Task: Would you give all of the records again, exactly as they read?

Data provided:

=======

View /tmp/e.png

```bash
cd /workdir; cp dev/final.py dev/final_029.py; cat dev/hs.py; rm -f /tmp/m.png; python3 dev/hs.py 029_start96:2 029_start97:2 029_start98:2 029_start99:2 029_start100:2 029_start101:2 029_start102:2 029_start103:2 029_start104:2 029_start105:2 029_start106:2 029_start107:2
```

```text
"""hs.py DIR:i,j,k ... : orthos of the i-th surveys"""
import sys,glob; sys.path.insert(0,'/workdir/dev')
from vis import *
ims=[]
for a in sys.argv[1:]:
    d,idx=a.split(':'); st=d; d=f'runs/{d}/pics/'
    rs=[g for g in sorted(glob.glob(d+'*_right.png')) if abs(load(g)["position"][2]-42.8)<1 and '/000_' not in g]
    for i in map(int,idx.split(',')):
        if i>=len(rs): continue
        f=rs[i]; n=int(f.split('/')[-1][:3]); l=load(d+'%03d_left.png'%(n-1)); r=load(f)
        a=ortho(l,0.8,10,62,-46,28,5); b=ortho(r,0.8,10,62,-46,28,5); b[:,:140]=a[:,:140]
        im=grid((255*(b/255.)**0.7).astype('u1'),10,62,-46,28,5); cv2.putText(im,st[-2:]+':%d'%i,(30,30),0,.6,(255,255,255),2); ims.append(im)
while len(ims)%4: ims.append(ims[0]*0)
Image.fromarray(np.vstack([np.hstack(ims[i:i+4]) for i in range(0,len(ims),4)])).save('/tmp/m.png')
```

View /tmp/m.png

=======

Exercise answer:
View /tmp/e.png

```bash
cd /workdir; cp dev/final.py dev/final_029.py; cat dev/hs.py; rm -f /tmp/m.png; python3 dev/hs.py 029_start96:2 029_start97:2 029_start98:2 029_start99:2 029_start100:2 029_start101:2 029_start102:2 029_start103:2 029_start104:2 029_start105:2 029_start106:2 029_start107:2
```

```text
"""hs.py DIR:i,j,k ... : orthos of the i-th surveys"""
import sys,glob; sys.path.insert(0,'/workdir/dev')
from vis import *
ims=[]
for a in sys.argv[1:]:
    d,idx=a.split(':'); st=d; d=f'runs/{d}/pics/'
    rs=[g for g in sorted(glob.glob(d+'*_right.png')) if abs(load(g)["position"][2]-42.8)<1 and '/000_' not in g]
    for i in map(int,idx.split(',')):
        if i>=len(rs): continue
        f=rs[i]; n=int(f.split('/')[-1][:3]); l=load(d+'%03d_left.png'%(n-1)); r=load(f)
        a=ortho(l,0.8,10,62,-46,28,5); b=ortho(r,0.8,10,62,-46,28,5); b[:,:140]=a[:,:140]
        im=grid((255*(b/255.)**0.7).astype('u1'),10,62,-46,28,5); cv2.putText(im,st[-2:]+':%d'%i,(30,30),0,.6,(255,255,255),2); ims.append(im)
while len(ims)%4: ims.append(ims[0]*0)
Image.fromarray(np.vstack([np.hstack(ims[i:i+4]) for i in range(0,len(ims),4)])).save('/tmp/m.png')
```

View /tmp/m.png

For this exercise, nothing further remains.